(di Edoardo Patriarca, presidente nazionale ANLA) Fra qualche giorno festeggeremo la Pasqua, e se durante la domenica delle Palme ci siamo trovati inondati sui social e nelle email di colombe con il ramo di ulivo, a Pasqua giungeranno certamente le uova confezionate e dipinte nelle più svariate colorazioni e composizioni. Se il Natale è ormai la festa di Babbo Natale sulla slitta con le renne che volano per portare doni ai bambini del mondo, la Pasqua é quella delle uova di cioccolato. In un recente dibattito pubblico al quale ho partecipato, alcuni hanno teorizzato che Natale e Pasqua sono feste laiche per tutti, non identitarie, aperte e disponibili all'incontro con le diversità. È meglio che Il contenuto religioso rimanga ai margini, si diceva, ma tralasciano il fatto che in tal modo si lascia il campo libero al consumo fine a se stesso, ad una forma di omologazione sociale luccicante e povera di diversità.
Ma è davvero questa la via da intraprendere? Non è che negando ogni traccia religiosa la festa della Pasqua perda la dimensione di significato e di senso che offre magistralmente il racconto della morte e della resurrezione (per chi crede) di Gesù Cristo? Non è questa una forma di laicità maleintesa e poco aderente al dettato costituzionale che al contrario accoglie la dimensione religiosa come parte integrante e vitale dell'esperienza umana, nel rispetto dei significati che ognuno di noi intende darle?
Noi abbiamo ancora le parole per dirci buona Pasqua, laicamente e altrettanto consapevoli del dono di significati che ci consegna il Vangelo.
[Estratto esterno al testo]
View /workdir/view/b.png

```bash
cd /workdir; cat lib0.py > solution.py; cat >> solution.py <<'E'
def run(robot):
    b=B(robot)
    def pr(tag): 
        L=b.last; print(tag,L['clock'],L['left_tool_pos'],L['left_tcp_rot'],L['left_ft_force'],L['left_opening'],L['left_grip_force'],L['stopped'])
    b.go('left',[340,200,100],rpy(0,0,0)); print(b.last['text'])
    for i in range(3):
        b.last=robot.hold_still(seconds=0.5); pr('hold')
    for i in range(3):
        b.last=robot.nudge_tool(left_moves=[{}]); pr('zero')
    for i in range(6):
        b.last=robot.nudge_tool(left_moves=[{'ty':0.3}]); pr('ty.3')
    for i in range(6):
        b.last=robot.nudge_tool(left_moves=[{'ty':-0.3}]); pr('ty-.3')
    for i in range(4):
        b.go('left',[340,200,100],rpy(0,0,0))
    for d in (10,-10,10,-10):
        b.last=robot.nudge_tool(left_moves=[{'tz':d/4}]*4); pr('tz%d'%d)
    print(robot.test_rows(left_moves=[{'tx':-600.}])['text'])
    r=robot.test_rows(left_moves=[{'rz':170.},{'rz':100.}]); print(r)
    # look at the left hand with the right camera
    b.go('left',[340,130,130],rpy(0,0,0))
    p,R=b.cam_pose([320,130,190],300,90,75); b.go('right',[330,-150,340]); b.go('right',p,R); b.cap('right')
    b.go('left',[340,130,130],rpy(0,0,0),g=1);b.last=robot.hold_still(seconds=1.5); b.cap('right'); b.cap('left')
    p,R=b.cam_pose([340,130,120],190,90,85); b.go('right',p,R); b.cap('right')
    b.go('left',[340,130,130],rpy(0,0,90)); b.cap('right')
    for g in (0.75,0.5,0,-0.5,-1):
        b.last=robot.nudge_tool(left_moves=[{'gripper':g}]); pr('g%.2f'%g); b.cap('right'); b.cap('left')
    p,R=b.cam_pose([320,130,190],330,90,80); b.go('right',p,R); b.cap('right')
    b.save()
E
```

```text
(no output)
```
Possiamo dire che la Pasqua è la festa della speranza, non quella utopica, immobile e in attesa che giunga l'alba come nel Deserto dei Tartari di Dino Buzzati. È al contrario l'attesa trepidante che ci abilita a trasformare in fraternità i percorsi che attraversano la nostra vita. È una cena di amicizia per ritrovarsi, rinserrare le file, per rinnovare il mandato, un convivio talvolta segnato anche dalla paura, dall'abbandono come è accaduto nell'ultima cena.
Non è neppure una speranza intimistica ed effimera: è invece resistente, guarda la vita abitando il presente, non "scende mai dalla croce" .
La Pasqua si lascia contagiare dalla gioia che sgorga da una vita gentile e sobria, nonostante le brutture, le violenze che ci circondano. È la giornata che ci ricorda la bellezza del condividere, del correre insieme come fanno Pietro e il discepolo più giovane, che va più veloce di Pietro ma che poi lo attende prima di entrare nel sepolcro, perché l'avventura della vita si vive insieme con gli altri e con le persone che ci sono care.